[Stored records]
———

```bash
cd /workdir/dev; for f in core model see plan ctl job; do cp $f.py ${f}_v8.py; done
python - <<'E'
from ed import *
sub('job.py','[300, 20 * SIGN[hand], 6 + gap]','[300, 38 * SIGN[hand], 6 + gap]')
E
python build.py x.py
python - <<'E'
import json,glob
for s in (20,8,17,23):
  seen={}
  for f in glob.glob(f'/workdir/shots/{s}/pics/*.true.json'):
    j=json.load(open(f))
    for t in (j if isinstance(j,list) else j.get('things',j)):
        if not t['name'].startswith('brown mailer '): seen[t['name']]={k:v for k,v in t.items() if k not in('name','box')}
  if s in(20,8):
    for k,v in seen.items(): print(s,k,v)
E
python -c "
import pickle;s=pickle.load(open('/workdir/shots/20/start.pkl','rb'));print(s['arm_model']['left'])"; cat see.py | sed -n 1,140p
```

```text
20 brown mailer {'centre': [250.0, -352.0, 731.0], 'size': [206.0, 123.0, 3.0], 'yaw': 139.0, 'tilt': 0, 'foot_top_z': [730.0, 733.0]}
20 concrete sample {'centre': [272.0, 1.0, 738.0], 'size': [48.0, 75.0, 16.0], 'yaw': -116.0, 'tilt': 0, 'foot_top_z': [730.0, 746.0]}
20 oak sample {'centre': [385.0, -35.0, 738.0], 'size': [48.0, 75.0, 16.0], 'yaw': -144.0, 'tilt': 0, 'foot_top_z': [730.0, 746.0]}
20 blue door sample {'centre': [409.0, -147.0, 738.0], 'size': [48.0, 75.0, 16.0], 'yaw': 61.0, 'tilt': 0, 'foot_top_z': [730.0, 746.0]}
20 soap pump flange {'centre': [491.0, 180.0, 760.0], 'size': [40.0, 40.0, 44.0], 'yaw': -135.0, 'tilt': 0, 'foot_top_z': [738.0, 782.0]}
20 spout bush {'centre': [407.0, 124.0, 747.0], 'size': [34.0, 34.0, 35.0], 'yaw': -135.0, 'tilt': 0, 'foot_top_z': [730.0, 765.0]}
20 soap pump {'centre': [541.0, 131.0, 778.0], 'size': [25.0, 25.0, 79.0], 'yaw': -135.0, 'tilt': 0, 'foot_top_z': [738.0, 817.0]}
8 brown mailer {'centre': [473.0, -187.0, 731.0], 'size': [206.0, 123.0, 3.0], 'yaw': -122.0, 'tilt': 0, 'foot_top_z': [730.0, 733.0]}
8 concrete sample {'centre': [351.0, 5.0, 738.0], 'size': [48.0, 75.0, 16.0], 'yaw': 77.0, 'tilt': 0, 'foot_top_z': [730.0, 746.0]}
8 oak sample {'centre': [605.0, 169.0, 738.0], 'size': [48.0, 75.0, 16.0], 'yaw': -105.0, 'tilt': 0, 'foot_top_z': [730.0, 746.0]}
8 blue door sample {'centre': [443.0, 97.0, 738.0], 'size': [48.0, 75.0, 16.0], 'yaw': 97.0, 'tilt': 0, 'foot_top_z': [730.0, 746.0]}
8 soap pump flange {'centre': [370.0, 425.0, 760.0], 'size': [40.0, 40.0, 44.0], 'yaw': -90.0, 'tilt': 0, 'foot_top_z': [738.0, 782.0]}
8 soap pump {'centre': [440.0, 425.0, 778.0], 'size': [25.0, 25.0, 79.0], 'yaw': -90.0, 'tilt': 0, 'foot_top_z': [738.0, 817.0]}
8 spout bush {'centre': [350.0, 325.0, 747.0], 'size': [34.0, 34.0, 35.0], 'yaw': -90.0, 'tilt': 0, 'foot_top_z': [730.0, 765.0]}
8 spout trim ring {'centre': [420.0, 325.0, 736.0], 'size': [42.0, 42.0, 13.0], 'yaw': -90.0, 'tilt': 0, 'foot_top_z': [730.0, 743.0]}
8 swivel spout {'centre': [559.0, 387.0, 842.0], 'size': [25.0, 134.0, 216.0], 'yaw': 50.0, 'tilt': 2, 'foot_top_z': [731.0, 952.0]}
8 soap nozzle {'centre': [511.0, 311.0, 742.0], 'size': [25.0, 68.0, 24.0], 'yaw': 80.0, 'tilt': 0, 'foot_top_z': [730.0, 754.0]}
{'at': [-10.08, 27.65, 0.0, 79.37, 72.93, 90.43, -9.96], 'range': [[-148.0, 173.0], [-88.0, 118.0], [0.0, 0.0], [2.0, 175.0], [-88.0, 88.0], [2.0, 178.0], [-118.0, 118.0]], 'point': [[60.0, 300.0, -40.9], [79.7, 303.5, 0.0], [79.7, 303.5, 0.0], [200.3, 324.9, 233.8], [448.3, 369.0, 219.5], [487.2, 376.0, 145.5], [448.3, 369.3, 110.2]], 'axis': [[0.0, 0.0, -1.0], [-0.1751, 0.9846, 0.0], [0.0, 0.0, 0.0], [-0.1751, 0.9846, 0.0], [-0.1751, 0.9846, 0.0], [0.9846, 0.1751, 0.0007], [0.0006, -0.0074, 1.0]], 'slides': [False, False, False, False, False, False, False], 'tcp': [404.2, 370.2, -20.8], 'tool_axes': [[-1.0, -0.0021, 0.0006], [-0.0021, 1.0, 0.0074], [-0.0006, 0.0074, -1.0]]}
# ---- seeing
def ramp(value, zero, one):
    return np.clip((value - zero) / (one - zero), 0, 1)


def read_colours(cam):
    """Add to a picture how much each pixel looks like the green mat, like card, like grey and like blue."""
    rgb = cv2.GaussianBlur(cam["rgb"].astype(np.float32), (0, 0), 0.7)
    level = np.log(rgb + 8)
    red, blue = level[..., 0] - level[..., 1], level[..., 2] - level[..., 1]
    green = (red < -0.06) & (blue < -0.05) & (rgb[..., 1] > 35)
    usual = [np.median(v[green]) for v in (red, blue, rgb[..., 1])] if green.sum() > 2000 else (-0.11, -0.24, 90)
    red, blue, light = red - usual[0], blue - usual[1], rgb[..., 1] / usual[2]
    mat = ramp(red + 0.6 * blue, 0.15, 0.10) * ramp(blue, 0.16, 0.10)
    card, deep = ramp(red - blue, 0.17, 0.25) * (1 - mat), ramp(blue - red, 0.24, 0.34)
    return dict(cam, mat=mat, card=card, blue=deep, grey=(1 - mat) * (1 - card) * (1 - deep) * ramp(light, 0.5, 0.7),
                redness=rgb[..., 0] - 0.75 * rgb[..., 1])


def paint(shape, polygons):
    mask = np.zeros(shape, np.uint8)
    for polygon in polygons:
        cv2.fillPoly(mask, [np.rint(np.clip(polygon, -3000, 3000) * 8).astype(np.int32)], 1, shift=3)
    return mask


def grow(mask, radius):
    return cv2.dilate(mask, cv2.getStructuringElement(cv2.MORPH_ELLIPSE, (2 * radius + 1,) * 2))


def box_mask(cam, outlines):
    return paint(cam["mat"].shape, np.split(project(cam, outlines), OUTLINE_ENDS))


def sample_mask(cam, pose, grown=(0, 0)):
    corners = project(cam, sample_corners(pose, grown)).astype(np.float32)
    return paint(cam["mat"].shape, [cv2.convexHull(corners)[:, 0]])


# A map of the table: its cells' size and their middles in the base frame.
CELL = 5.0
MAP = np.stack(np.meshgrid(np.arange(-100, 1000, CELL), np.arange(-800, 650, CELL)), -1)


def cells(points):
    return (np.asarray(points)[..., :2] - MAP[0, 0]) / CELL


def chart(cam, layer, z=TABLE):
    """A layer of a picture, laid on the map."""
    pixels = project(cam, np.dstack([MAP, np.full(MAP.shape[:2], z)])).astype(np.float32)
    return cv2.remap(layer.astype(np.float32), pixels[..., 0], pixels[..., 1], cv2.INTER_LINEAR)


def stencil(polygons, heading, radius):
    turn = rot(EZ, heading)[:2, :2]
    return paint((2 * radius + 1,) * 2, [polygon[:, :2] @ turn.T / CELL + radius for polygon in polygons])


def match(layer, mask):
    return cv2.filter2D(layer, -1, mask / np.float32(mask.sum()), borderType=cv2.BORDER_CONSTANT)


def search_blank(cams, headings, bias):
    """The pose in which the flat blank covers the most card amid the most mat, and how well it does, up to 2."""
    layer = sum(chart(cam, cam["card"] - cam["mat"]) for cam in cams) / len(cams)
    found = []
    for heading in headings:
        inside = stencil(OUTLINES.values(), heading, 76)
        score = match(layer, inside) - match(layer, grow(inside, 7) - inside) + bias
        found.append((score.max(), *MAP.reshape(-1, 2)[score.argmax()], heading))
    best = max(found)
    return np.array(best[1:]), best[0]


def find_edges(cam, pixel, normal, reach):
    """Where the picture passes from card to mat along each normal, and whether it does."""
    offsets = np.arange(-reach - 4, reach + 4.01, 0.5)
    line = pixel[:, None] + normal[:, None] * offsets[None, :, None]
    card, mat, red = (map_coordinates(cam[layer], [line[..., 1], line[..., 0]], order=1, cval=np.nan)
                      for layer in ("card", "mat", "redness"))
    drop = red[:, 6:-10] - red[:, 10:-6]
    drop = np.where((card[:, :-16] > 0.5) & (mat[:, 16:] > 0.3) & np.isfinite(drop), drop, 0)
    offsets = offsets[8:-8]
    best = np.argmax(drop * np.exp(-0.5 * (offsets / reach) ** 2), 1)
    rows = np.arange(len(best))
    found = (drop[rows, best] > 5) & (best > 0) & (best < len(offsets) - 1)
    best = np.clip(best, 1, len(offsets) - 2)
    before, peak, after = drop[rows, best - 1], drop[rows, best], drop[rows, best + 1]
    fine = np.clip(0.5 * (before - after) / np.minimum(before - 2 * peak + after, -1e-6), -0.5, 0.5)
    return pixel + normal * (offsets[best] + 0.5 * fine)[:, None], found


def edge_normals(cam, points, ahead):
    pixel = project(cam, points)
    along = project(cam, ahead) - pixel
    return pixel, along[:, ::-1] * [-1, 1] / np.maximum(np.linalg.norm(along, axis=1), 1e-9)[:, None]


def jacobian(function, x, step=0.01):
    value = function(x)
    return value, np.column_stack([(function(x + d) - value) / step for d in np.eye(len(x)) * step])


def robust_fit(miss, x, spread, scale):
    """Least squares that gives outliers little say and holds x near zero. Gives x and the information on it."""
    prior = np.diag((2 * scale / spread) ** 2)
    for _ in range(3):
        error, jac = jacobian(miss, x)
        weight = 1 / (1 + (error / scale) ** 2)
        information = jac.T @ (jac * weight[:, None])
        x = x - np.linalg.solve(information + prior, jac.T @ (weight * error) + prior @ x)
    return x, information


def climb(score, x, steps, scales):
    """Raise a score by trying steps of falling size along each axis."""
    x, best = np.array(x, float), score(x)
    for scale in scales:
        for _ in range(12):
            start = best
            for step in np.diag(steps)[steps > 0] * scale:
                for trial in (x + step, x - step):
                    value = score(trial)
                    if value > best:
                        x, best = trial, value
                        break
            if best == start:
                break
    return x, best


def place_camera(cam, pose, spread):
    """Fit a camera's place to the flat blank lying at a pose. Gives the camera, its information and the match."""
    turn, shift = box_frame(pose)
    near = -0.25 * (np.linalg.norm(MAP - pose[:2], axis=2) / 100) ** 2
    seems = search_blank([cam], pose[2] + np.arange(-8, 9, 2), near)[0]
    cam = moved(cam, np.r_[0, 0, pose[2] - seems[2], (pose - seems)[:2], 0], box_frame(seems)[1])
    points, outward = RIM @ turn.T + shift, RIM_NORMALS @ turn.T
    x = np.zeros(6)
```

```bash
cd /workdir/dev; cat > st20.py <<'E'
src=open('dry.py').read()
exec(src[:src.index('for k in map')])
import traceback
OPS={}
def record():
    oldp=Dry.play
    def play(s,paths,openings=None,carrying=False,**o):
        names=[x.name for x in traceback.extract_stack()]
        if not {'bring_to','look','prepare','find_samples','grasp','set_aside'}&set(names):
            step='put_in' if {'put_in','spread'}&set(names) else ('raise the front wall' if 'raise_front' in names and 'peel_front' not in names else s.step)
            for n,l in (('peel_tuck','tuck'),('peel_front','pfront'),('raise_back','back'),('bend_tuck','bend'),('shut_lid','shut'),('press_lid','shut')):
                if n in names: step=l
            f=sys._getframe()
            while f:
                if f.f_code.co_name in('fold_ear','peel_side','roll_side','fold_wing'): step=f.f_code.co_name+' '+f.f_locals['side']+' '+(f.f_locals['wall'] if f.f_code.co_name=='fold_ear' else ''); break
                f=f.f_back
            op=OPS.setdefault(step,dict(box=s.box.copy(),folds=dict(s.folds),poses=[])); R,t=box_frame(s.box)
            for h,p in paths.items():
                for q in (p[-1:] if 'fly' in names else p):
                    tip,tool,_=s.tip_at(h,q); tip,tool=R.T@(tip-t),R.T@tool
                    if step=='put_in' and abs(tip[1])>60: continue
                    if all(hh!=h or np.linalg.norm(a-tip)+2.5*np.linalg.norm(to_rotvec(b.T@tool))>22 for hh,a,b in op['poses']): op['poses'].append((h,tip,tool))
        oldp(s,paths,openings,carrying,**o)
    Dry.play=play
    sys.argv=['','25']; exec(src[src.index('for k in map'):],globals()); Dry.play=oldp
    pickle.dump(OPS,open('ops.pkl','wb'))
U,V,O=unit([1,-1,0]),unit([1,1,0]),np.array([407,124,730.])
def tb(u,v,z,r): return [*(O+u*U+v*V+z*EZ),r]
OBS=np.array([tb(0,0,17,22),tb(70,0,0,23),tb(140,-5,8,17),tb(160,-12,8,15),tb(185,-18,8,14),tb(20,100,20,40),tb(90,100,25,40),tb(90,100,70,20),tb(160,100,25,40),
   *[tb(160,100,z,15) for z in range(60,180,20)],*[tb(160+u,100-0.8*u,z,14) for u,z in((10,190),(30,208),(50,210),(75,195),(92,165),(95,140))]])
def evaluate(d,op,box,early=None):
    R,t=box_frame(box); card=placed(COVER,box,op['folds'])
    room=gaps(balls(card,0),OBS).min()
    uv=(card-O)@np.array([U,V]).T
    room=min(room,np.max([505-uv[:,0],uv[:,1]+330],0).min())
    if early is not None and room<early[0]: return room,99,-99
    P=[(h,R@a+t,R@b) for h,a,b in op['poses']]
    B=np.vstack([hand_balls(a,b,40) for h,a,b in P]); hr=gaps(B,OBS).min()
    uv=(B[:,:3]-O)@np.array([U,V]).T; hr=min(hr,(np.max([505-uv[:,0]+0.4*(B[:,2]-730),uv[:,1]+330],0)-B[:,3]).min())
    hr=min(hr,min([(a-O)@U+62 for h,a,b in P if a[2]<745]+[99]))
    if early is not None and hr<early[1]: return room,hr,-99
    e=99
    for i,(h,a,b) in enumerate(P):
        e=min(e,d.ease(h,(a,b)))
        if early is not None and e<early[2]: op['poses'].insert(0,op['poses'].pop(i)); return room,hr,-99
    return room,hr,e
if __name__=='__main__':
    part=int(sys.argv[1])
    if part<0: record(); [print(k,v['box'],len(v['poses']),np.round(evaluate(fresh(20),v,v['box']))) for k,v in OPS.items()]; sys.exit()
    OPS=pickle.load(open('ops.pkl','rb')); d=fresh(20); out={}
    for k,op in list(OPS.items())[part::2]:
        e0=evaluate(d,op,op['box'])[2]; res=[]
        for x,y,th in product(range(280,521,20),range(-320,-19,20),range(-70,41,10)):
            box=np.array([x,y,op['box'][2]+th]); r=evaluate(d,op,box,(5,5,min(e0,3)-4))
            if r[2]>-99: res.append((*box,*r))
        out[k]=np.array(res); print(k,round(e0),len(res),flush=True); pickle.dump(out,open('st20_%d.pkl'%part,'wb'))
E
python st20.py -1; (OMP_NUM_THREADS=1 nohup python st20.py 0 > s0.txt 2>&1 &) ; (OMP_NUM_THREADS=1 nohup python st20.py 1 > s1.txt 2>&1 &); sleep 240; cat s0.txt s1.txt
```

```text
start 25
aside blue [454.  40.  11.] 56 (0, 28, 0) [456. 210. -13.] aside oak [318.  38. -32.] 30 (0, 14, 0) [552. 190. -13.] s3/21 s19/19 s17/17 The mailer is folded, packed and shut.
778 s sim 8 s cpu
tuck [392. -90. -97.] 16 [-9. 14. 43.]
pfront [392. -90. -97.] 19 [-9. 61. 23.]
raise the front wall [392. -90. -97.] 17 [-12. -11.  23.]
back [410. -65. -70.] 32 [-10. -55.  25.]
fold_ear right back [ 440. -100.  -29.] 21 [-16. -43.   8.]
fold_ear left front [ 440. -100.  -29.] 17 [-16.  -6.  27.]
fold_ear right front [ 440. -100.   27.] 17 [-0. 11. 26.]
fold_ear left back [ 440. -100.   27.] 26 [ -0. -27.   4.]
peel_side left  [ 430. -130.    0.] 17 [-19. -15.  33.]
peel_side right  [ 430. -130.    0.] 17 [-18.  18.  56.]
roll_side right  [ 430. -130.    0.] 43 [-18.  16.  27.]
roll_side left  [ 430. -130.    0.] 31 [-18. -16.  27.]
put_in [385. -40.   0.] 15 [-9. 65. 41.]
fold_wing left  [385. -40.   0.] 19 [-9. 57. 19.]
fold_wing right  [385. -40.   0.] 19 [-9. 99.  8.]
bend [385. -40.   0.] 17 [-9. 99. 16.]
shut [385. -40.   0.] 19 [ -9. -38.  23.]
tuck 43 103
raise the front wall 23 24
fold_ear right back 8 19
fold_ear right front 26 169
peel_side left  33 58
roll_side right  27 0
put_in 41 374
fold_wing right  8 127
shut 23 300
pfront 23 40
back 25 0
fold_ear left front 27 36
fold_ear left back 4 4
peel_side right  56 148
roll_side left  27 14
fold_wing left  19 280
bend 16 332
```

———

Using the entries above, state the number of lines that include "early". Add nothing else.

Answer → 4